Published by: Alison Smith on 24th Apr 2018 | View all blogs by Alison Smith

Nothing is at all wrong with The Play that Goes Wrong; it has a talented cast, highly physical stunts, farcical action and great lines, but above all absolutely perfect comedic timing. It is this last quality that makes the play so right.

The story is simple: Cornley Polytechnic Drama Society at last has enough money to put on a decent production (previous ones have endured meagreness - The Lion and the Wardrobe, Cat, and Two Sisters, James and the Peach). The new play is a very early twentieth century Agatha Christy murder mystery – Murder at Haversham Manor - with the typical characters of the genre – a wealthy home owner, a beautiful girl, a butler, an inspector and, of course, a body. Before the play begins the audience knows the set is not all the Drama Society had hoped – the mantelpiece collapses, the door closes on whim, the broom breaks. The lighting and sound engineer, Trevor, (Gabriel Paul) seems more concerned about a lost dog, Winston, than he does about lights and sound.

The curtain opens on a body on the sofa and attempts to enter the room through the door fail; the butler, Perkins, (Benjamin McMahon) and the fiancee’s brother, Thomas, (Kazeem Tosin Amore) enter through the wings. This first entrance sets the scene for the action.

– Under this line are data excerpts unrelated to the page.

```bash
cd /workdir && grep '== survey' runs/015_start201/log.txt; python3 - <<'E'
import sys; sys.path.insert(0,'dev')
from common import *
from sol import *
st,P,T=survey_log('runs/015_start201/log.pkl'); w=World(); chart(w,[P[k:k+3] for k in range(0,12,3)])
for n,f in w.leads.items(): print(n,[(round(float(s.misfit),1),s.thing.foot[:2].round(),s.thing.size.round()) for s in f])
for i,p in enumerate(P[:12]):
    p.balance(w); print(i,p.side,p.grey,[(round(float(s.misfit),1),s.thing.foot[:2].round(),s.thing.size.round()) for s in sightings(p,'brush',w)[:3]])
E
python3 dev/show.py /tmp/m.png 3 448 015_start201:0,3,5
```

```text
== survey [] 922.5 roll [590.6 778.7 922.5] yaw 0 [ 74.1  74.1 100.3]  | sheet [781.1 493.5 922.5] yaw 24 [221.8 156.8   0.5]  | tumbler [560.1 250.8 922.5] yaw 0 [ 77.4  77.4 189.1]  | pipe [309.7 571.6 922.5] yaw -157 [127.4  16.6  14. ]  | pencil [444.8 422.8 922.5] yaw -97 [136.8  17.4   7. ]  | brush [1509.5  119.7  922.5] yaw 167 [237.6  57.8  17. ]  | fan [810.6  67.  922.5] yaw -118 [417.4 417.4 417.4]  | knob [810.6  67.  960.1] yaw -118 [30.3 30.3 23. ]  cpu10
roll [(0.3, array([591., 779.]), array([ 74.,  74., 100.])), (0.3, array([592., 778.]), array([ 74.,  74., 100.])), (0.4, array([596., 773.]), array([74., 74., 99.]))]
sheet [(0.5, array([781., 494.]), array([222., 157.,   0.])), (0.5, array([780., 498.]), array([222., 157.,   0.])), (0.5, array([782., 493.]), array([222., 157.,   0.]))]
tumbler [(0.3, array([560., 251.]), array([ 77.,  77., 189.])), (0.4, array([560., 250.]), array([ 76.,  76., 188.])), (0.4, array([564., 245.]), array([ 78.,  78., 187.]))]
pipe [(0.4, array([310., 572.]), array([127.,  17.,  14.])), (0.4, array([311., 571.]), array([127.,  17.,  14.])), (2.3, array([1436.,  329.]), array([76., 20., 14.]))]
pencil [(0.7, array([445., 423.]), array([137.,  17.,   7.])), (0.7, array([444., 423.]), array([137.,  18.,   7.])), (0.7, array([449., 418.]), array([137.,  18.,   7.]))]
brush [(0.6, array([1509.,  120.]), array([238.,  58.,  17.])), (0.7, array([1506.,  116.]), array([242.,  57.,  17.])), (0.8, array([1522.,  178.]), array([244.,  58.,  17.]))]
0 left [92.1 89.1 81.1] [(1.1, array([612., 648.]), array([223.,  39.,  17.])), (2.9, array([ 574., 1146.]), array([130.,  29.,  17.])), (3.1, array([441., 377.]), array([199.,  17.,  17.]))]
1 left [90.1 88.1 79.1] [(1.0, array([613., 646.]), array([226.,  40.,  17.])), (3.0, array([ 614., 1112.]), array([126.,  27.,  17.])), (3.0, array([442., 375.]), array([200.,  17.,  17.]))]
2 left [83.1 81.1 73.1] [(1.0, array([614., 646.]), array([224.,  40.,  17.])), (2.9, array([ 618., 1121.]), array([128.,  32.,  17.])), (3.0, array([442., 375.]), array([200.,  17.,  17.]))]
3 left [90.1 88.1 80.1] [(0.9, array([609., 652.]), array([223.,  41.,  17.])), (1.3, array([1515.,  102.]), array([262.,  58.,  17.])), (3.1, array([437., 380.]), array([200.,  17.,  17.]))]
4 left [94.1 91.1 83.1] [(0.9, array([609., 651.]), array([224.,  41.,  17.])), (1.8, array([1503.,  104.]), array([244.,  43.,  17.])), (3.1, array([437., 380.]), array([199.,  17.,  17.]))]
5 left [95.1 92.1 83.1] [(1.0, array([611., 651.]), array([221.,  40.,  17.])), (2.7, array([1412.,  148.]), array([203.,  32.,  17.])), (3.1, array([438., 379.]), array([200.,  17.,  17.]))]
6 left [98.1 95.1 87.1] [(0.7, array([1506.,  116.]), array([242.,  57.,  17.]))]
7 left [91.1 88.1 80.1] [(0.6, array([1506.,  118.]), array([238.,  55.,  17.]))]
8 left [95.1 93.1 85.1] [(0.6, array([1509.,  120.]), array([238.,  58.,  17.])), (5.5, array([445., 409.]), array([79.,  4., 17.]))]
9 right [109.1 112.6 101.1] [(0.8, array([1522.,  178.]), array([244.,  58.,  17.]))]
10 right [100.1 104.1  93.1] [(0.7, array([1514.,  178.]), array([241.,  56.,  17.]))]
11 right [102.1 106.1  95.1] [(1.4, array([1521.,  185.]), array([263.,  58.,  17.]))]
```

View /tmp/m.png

And the mayhem of the play within the play continues with endless energy and great physicality - people are knocked unconscious by doors and trays, a stretcher disintegrates, the lift collapses, Florence (Elena Valentine) is manhandled out of a window This acrobatic activity is accompanied by great dialogue – double entendres, mispronunciation of words, lines repeated, lines mis-timed. The situation is chaotic, the antics preposterous, but the result is hilarious.

The Play that Goes Wrong was written by Henry Lewis, Jonathan Sayer and Henry Shields of the Mischief Theatre. It is not sophisticated comedy but the writers have a  degree of genius. Praise must also be piled upon the set designer Nigel Hook and the choreography and stage mechanics of all the stunts by Mark Bell, as without the adaptable set and the precise moves the play would not be this ridiculously funny, razor sharp comedy.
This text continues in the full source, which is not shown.